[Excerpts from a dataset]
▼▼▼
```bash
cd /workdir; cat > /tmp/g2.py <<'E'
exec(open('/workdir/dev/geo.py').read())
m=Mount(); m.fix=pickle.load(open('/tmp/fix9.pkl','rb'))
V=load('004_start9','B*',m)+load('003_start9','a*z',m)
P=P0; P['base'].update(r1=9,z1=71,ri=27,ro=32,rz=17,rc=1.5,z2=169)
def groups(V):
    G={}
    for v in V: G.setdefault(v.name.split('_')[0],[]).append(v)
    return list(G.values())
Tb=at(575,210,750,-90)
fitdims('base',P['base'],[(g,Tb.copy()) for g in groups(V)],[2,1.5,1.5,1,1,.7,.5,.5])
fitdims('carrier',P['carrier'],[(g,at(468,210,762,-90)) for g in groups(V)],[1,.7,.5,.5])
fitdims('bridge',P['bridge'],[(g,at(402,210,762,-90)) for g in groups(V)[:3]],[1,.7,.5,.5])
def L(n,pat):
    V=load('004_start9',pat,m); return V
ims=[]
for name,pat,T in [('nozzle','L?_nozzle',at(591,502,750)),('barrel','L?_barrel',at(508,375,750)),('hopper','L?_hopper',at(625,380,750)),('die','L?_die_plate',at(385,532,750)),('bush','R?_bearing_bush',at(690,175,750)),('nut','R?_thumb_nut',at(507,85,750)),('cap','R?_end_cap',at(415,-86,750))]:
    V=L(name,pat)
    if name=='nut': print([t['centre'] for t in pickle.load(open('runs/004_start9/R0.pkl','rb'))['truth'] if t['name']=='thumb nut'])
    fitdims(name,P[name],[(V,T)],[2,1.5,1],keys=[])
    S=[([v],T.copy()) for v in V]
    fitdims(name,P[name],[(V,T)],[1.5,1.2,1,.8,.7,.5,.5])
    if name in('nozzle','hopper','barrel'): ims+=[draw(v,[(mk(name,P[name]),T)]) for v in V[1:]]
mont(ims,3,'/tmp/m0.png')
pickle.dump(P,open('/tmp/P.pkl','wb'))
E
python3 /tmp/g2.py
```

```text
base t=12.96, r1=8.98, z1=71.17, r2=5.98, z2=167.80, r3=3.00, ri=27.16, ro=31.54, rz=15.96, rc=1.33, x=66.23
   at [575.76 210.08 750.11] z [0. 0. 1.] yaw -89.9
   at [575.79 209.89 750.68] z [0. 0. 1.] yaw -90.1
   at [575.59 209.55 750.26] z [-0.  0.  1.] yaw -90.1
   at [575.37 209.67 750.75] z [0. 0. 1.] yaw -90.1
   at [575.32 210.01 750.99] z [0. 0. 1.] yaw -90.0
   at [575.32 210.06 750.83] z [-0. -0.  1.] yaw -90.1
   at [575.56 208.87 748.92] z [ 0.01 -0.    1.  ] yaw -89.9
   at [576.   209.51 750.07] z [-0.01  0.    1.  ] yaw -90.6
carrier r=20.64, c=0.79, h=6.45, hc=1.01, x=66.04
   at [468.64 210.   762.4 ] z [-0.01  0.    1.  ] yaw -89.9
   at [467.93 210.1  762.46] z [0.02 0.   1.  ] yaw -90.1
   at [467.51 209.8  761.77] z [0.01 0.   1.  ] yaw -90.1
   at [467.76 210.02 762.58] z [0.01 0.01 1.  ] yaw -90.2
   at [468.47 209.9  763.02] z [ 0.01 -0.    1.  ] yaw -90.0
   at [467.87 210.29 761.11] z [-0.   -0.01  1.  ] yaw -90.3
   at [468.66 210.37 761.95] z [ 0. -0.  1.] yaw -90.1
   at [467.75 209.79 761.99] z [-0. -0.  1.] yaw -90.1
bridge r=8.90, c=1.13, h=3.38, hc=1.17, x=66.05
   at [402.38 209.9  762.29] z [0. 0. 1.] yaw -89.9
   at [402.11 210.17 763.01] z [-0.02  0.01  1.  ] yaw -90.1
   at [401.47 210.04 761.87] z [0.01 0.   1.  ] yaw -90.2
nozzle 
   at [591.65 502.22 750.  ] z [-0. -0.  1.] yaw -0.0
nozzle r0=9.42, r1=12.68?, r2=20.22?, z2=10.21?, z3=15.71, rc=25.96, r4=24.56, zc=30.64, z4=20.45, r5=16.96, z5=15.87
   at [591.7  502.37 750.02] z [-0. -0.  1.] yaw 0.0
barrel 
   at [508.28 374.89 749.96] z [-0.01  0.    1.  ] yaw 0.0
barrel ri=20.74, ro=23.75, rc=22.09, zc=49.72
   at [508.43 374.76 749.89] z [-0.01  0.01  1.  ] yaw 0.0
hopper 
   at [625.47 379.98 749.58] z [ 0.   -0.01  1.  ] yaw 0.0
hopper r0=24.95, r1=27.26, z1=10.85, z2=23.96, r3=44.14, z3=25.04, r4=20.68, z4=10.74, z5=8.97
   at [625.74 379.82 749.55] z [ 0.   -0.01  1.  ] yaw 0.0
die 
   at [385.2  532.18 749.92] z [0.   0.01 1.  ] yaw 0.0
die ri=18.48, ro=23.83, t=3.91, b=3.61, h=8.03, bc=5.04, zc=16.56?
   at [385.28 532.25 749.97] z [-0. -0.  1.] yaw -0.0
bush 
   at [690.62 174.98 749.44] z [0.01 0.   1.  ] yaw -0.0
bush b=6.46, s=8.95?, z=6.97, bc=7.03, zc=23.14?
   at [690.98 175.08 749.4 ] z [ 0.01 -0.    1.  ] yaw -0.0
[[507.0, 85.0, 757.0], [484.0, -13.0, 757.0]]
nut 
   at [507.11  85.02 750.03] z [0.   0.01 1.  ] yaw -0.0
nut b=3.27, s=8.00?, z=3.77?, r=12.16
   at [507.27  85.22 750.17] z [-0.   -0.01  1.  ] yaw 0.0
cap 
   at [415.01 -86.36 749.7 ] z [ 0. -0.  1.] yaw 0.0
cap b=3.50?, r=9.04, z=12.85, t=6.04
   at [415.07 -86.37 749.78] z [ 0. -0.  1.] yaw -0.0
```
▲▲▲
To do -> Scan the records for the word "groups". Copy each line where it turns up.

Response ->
def groups(V):
fitdims('base',P['base'],[(g,Tb.copy()) for g in groups(V)],[2,1.5,1.5,1,1,.7,.5,.5])
fitdims('carrier',P['carrier'],[(g,at(468,210,762,-90)) for g in groups(V)],[1,.7,.5,.5])
fitdims('bridge',P['bridge'],[(g,at(402,210,762,-90)) for g in groups(V)[:3]],[1,.7,.5,.5])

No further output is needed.